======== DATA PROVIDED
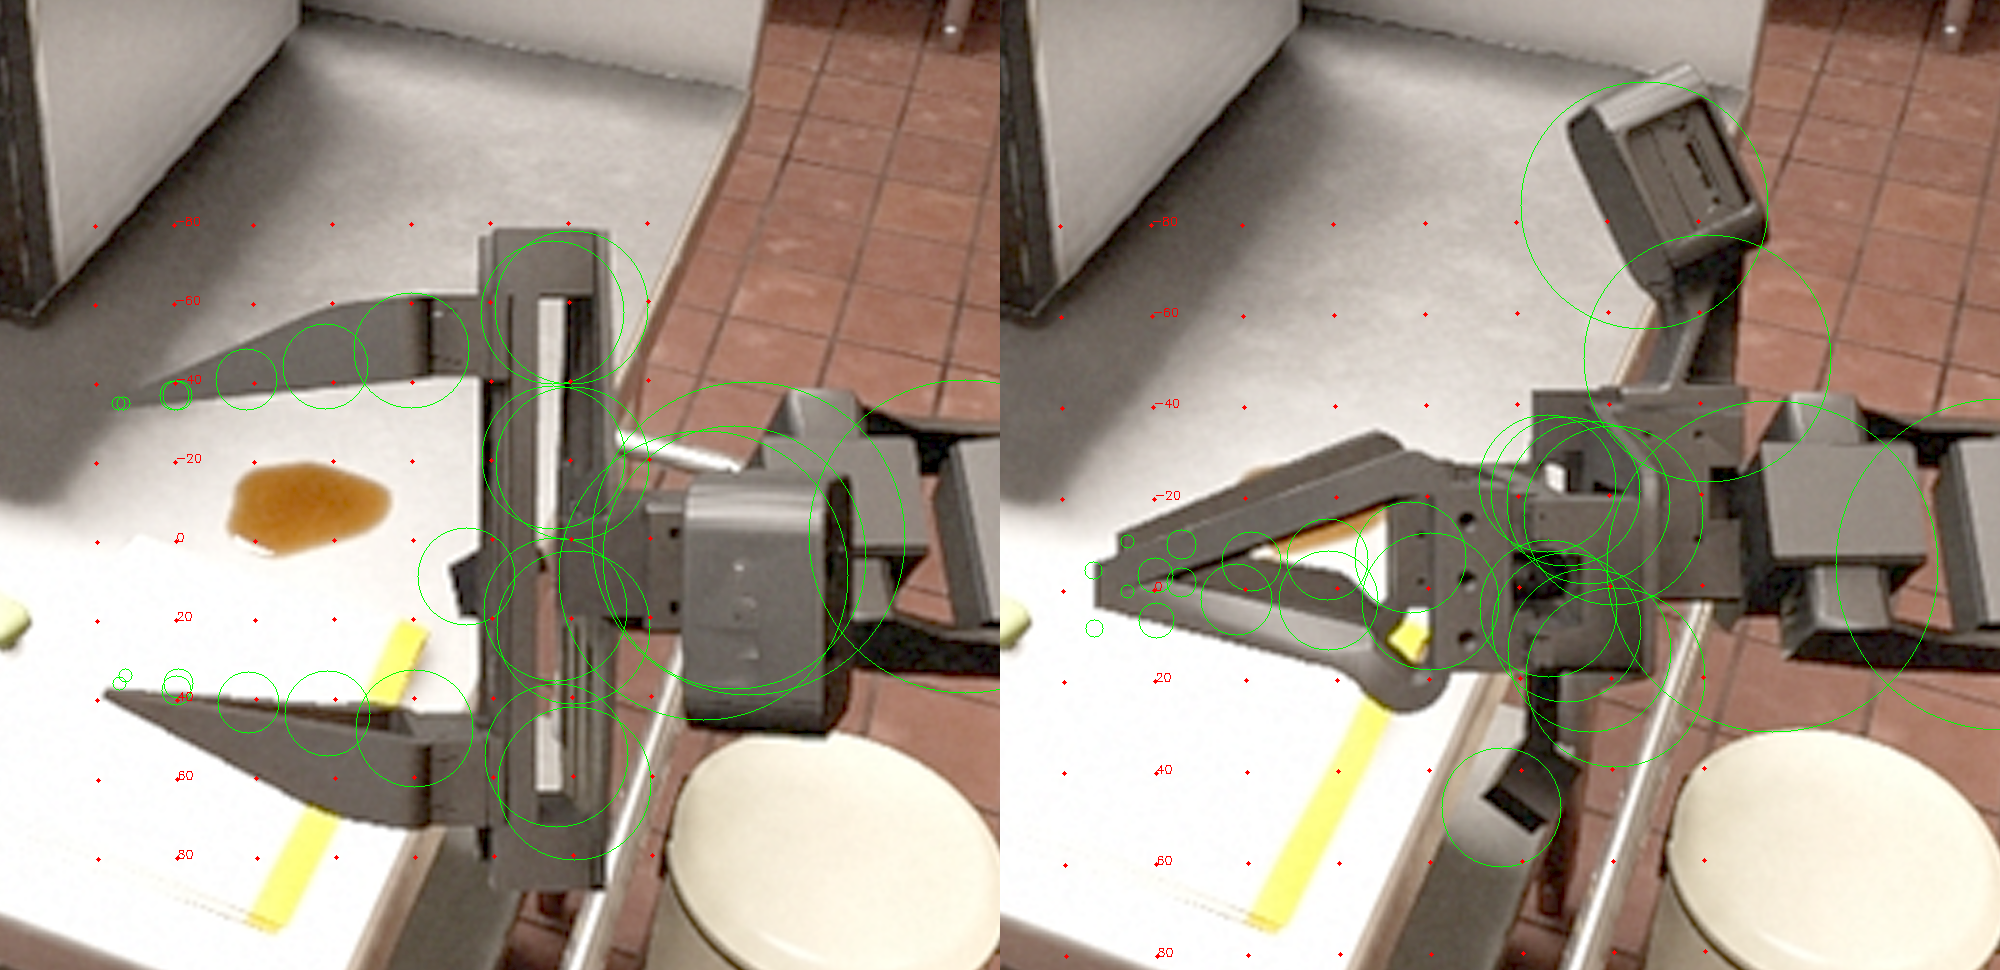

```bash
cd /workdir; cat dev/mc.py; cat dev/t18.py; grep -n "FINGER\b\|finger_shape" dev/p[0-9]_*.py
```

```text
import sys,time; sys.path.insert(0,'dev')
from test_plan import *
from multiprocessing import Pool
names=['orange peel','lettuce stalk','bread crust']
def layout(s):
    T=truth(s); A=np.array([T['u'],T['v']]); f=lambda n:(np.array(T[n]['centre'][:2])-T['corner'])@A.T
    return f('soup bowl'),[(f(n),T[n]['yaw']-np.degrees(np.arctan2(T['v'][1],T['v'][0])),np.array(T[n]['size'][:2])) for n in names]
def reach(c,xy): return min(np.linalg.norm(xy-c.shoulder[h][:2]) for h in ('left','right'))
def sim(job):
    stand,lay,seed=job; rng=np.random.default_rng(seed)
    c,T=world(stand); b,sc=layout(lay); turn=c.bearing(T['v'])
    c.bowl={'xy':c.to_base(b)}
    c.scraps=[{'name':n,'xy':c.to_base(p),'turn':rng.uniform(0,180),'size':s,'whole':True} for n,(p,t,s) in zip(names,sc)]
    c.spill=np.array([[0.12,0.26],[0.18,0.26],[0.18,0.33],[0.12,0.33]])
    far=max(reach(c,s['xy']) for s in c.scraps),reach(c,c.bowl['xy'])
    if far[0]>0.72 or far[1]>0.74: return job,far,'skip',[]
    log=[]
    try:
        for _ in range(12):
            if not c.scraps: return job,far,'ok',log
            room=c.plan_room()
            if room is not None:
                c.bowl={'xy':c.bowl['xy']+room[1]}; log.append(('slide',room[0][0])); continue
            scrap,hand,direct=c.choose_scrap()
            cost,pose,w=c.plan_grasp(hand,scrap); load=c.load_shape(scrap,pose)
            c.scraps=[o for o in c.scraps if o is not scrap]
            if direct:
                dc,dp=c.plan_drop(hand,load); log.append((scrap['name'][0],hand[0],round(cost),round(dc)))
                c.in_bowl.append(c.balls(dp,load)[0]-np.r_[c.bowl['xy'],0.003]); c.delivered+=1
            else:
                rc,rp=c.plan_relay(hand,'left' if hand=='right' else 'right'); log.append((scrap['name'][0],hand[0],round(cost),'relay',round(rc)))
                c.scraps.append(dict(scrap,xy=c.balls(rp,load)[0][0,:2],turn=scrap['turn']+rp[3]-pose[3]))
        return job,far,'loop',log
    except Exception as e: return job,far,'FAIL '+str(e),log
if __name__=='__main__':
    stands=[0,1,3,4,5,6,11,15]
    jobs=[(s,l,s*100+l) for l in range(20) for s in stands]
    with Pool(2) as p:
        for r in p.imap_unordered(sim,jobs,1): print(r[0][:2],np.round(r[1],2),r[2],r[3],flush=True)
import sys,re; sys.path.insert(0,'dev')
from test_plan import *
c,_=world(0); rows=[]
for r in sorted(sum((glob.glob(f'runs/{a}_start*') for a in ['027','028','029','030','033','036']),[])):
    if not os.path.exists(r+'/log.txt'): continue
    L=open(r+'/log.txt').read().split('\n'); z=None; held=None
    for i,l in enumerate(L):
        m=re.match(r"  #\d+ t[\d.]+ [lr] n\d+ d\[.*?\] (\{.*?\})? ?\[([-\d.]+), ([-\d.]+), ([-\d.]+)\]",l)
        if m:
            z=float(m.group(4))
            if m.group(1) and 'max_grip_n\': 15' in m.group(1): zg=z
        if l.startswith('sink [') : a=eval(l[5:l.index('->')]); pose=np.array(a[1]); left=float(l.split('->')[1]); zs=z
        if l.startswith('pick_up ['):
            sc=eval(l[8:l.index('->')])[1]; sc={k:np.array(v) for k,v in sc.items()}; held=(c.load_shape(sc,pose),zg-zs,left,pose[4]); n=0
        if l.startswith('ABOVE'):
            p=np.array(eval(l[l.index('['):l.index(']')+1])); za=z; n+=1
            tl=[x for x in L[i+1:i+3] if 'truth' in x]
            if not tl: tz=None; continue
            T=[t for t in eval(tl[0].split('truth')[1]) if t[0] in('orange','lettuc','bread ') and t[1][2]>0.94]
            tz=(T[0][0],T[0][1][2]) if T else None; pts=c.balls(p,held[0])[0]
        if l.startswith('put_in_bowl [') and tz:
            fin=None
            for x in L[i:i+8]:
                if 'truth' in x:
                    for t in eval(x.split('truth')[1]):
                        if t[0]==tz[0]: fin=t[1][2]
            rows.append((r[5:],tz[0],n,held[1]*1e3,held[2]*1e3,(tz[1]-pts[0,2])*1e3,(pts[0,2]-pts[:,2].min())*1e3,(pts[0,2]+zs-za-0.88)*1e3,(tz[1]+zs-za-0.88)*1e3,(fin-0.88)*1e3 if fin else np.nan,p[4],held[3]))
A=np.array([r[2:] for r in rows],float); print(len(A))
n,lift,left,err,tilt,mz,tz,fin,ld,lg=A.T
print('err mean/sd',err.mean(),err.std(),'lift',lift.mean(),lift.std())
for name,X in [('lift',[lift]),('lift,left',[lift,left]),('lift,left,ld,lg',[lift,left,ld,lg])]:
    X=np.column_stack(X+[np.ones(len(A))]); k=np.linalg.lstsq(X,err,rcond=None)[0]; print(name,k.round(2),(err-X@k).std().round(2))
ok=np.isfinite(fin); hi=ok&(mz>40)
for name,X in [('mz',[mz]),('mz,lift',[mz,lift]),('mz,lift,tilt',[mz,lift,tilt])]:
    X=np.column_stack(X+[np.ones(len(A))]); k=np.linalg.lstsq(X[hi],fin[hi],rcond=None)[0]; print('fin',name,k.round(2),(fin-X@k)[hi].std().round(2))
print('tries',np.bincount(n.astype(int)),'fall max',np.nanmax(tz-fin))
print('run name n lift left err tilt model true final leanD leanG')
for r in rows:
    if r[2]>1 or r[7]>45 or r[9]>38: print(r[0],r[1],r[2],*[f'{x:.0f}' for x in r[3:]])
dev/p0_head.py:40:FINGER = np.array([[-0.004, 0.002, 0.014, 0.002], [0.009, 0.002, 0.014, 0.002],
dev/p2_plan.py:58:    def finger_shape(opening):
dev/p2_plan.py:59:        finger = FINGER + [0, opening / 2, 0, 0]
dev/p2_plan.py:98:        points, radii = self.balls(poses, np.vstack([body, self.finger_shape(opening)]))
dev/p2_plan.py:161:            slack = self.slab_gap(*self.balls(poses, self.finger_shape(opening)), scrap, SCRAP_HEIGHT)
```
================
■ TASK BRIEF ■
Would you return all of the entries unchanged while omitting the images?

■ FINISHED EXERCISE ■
```bash
cd /workdir; cat dev/mc.py; cat dev/t18.py; grep -n "FINGER\b\|finger_shape" dev/p[0-9]_*.py
```

```text
import sys,time; sys.path.insert(0,'dev')
from test_plan import *
from multiprocessing import Pool
names=['orange peel','lettuce stalk','bread crust']
def layout(s):
    T=truth(s); A=np.array([T['u'],T['v']]); f=lambda n:(np.array(T[n]['centre'][:2])-T['corner'])@A.T
    return f('soup bowl'),[(f(n),T[n]['yaw']-np.degrees(np.arctan2(T['v'][1],T['v'][0])),np.array(T[n]['size'][:2])) for n in names]
def reach(c,xy): return min(np.linalg.norm(xy-c.shoulder[h][:2]) for h in ('left','right'))
def sim(job):
    stand,lay,seed=job; rng=np.random.default_rng(seed)
    c,T=world(stand); b,sc=layout(lay); turn=c.bearing(T['v'])
    c.bowl={'xy':c.to_base(b)}
    c.scraps=[{'name':n,'xy':c.to_base(p),'turn':rng.uniform(0,180),'size':s,'whole':True} for n,(p,t,s) in zip(names,sc)]
    c.spill=np.array([[0.12,0.26],[0.18,0.26],[0.18,0.33],[0.12,0.33]])
    far=max(reach(c,s['xy']) for s in c.scraps),reach(c,c.bowl['xy'])
    if far[0]>0.72 or far[1]>0.74: return job,far,'skip',[]
    log=[]
    try:
        for _ in range(12):
            if not c.scraps: return job,far,'ok',log
            room=c.plan_room()
            if room is not None:
                c.bowl={'xy':c.bowl['xy']+room[1]}; log.append(('slide',room[0][0])); continue
            scrap,hand,direct=c.choose_scrap()
            cost,pose,w=c.plan_grasp(hand,scrap); load=c.load_shape(scrap,pose)
            c.scraps=[o for o in c.scraps if o is not scrap]
            if direct:
                dc,dp=c.plan_drop(hand,load); log.append((scrap['name'][0],hand[0],round(cost),round(dc)))
                c.in_bowl.append(c.balls(dp,load)[0]-np.r_[c.bowl['xy'],0.003]); c.delivered+=1
            else:
                rc,rp=c.plan_relay(hand,'left' if hand=='right' else 'right'); log.append((scrap['name'][0],hand[0],round(cost),'relay',round(rc)))
                c.scraps.append(dict(scrap,xy=c.balls(rp,load)[0][0,:2],turn=scrap['turn']+rp[3]-pose[3]))
        return job,far,'loop',log
    except Exception as e: return job,far,'FAIL '+str(e),log
if __name__=='__main__':
    stands=[0,1,3,4,5,6,11,15]
    jobs=[(s,l,s*100+l) for l in range(20) for s in stands]
    with Pool(2) as p:
        for r in p.imap_unordered(sim,jobs,1): print(r[0][:2],np.round(r[1],2),r[2],r[3],flush=True)
import sys,re; sys.path.insert(0,'dev')
from test_plan import *
c,_=world(0); rows=[]
for r in sorted(sum((glob.glob(f'runs/{a}_start*') for a in ['027','028','029','030','033','036']),[])):
    if not os.path.exists(r+'/log.txt'): continue
    L=open(r+'/log.txt').read().split('\n'); z=None; held=None
    for i,l in enumerate(L):
        m=re.match(r"  #\d+ t[\d.]+ [lr] n\d+ d\[.*?\] (\{.*?\})? ?\[([-\d.]+), ([-\d.]+), ([-\d.]+)\]",l)
        if m:
            z=float(m.group(4))
            if m.group(1) and 'max_grip_n\': 15' in m.group(1): zg=z
        if l.startswith('sink [') : a=eval(l[5:l.index('->')]); pose=np.array(a[1]); left=float(l.split('->')[1]); zs=z
        if l.startswith('pick_up ['):
            sc=eval(l[8:l.index('->')])[1]; sc={k:np.array(v) for k,v in sc.items()}; held=(c.load_shape(sc,pose),zg-zs,left,pose[4]); n=0
        if l.startswith('ABOVE'):
            p=np.array(eval(l[l.index('['):l.index(']')+1])); za=z; n+=1
            tl=[x for x in L[i+1:i+3] if 'truth' in x]
            if not tl: tz=None; continue
            T=[t for t in eval(tl[0].split('truth')[1]) if t[0] in('orange','lettuc','bread ') and t[1][2]>0.94]
            tz=(T[0][0],T[0][1][2]) if T else None; pts=c.balls(p,held[0])[0]
        if l.startswith('put_in_bowl [') and tz:
            fin=None
            for x in L[i:i+8]:
                if 'truth' in x:
                    for t in eval(x.split('truth')[1]):
                        if t[0]==tz[0]: fin=t[1][2]
            rows.append((r[5:],tz[0],n,held[1]*1e3,held[2]*1e3,(tz[1]-pts[0,2])*1e3,(pts[0,2]-pts[:,2].min())*1e3,(pts[0,2]+zs-za-0.88)*1e3,(tz[1]+zs-za-0.88)*1e3,(fin-0.88)*1e3 if fin else np.nan,p[4],held[3]))
A=np.array([r[2:] for r in rows],float); print(len(A))
n,lift,left,err,tilt,mz,tz,fin,ld,lg=A.T
print('err mean/sd',err.mean(),err.std(),'lift',lift.mean(),lift.std())
for name,X in [('lift',[lift]),('lift,left',[lift,left]),('lift,left,ld,lg',[lift,left,ld,lg])]:
    X=np.column_stack(X+[np.ones(len(A))]); k=np.linalg.lstsq(X,err,rcond=None)[0]; print(name,k.round(2),(err-X@k).std().round(2))
ok=np.isfinite(fin); hi=ok&(mz>40)
for name,X in [('mz',[mz]),('mz,lift',[mz,lift]),('mz,lift,tilt',[mz,lift,tilt])]:
    X=np.column_stack(X+[np.ones(len(A))]); k=np.linalg.lstsq(X[hi],fin[hi],rcond=None)[0]; print('fin',name,k.round(2),(fin-X@k)[hi].std().round(2))
print('tries',np.bincount(n.astype(int)),'fall max',np.nanmax(tz-fin))
print('run name n lift left err tilt model true final leanD leanG')
for r in rows:
    if r[2]>1 or r[7]>45 or r[9]>38: print(r[0],r[1],r[2],*[f'{x:.0f}' for x in r[3:]])
dev/p0_head.py:40:FINGER = np.array([[-0.004, 0.002, 0.014, 0.002], [0.009, 0.002, 0.014, 0.002],
dev/p2_plan.py:58:    def finger_shape(opening):
dev/p2_plan.py:59:        finger = FINGER + [0, opening / 2, 0, 0]
dev/p2_plan.py:98:        points, radii = self.balls(poses, np.vstack([body, self.finger_shape(opening)]))
dev/p2_plan.py:161:            slack = self.slab_gap(*self.balls(poses, self.finger_shape(opening)), scrap, SCRAP_HEIGHT)
```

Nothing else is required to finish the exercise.